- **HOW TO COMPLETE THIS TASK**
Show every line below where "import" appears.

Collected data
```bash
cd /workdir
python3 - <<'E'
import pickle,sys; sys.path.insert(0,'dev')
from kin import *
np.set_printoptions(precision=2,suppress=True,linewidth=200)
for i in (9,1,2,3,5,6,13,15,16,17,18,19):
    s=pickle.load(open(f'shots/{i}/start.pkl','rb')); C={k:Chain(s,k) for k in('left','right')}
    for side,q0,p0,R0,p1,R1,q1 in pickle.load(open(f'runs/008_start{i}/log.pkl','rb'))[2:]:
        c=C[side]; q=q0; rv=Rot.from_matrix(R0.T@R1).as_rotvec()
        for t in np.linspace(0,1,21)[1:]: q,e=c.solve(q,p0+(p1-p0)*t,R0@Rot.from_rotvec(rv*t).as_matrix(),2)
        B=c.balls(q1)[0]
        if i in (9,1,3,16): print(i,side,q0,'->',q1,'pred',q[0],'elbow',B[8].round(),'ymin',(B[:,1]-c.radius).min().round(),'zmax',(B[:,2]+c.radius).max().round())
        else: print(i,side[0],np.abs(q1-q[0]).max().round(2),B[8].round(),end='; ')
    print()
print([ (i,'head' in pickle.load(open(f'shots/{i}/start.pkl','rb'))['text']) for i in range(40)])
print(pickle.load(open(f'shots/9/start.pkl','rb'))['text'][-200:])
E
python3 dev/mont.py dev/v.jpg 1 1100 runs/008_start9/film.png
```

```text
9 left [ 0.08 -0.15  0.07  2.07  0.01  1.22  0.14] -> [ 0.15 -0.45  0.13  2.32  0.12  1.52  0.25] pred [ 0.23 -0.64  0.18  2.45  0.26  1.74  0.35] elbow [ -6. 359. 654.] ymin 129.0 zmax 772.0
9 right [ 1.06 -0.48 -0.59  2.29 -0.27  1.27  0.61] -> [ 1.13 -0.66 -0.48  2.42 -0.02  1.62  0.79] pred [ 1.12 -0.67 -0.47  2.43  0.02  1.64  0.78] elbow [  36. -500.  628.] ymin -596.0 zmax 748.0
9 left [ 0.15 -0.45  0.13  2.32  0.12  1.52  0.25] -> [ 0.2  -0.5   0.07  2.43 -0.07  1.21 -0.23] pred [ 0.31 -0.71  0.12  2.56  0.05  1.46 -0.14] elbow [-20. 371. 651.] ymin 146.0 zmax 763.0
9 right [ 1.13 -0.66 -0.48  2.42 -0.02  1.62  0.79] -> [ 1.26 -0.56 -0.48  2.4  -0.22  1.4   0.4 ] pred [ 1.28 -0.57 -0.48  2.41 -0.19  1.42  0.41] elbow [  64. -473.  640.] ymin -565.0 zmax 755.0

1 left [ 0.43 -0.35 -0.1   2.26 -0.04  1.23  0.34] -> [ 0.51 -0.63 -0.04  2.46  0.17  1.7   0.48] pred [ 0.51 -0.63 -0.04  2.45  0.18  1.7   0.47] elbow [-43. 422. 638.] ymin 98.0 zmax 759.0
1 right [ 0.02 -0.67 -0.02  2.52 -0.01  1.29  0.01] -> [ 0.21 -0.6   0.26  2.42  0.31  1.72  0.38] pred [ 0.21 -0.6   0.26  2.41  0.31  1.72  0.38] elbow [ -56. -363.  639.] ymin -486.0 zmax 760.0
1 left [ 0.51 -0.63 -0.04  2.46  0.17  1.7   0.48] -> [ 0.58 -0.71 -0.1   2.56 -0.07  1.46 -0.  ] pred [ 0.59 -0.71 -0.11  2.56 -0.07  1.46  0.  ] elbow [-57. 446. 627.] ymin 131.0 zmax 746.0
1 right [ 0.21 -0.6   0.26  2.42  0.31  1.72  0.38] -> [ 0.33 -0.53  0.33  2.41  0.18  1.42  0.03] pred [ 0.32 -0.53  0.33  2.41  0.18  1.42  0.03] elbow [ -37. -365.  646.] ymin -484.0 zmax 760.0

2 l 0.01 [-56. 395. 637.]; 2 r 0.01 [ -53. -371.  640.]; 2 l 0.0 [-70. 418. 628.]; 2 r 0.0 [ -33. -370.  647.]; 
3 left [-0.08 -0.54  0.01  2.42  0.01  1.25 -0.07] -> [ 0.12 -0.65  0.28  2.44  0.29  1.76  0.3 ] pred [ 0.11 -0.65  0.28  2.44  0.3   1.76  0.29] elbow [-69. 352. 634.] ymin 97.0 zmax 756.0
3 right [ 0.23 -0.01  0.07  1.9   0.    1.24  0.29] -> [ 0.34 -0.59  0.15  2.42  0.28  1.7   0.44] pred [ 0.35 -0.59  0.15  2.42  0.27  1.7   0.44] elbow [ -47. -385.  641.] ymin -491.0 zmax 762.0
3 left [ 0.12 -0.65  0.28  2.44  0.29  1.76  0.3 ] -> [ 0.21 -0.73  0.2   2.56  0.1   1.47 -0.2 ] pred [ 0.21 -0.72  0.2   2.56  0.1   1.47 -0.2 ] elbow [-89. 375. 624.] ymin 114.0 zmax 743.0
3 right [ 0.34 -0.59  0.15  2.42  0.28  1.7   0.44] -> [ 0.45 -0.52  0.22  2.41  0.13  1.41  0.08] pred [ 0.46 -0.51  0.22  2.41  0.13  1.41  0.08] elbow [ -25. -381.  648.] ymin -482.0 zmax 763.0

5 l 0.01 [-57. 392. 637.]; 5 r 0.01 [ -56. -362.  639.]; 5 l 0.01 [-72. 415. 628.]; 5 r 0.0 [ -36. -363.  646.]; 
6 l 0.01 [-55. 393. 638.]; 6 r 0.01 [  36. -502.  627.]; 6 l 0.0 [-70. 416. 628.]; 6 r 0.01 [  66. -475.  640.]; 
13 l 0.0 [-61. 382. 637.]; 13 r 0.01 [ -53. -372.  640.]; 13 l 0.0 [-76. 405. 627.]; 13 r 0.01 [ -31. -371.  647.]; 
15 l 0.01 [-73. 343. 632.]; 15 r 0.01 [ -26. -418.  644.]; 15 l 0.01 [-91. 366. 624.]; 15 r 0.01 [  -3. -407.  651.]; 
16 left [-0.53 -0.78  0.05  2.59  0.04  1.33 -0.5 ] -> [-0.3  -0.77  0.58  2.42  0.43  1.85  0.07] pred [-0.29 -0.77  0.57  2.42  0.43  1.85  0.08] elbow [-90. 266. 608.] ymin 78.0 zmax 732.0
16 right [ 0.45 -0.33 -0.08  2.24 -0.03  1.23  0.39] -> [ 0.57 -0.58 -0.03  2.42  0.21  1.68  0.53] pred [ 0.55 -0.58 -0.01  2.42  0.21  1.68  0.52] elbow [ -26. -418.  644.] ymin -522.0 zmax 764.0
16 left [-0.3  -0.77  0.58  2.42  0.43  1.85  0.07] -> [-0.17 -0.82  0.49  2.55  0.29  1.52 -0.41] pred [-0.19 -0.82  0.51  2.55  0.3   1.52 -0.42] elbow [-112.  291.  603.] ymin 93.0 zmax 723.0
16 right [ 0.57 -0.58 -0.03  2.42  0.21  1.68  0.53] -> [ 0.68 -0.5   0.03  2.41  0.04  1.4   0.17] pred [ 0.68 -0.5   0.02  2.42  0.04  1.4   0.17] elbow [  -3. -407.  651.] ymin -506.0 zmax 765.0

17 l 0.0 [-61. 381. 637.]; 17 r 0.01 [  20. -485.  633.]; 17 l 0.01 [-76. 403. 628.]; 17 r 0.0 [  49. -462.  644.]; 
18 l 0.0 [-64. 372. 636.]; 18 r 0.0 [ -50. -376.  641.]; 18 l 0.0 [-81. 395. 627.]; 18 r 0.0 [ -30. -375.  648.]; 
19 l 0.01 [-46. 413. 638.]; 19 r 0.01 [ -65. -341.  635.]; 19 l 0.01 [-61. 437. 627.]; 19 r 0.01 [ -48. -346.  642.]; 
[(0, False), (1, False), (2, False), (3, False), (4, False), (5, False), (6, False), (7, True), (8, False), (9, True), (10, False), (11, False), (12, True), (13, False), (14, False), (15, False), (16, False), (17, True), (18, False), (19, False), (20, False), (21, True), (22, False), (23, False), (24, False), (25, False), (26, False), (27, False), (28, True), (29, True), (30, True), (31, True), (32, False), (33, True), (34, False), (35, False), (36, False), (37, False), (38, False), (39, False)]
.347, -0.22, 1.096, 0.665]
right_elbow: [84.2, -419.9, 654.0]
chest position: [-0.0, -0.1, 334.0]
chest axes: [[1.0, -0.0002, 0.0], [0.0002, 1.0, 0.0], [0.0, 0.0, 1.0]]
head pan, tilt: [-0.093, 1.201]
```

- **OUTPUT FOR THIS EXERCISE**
import pickle,sys; sys.path.insert(0,'dev')
from kin import *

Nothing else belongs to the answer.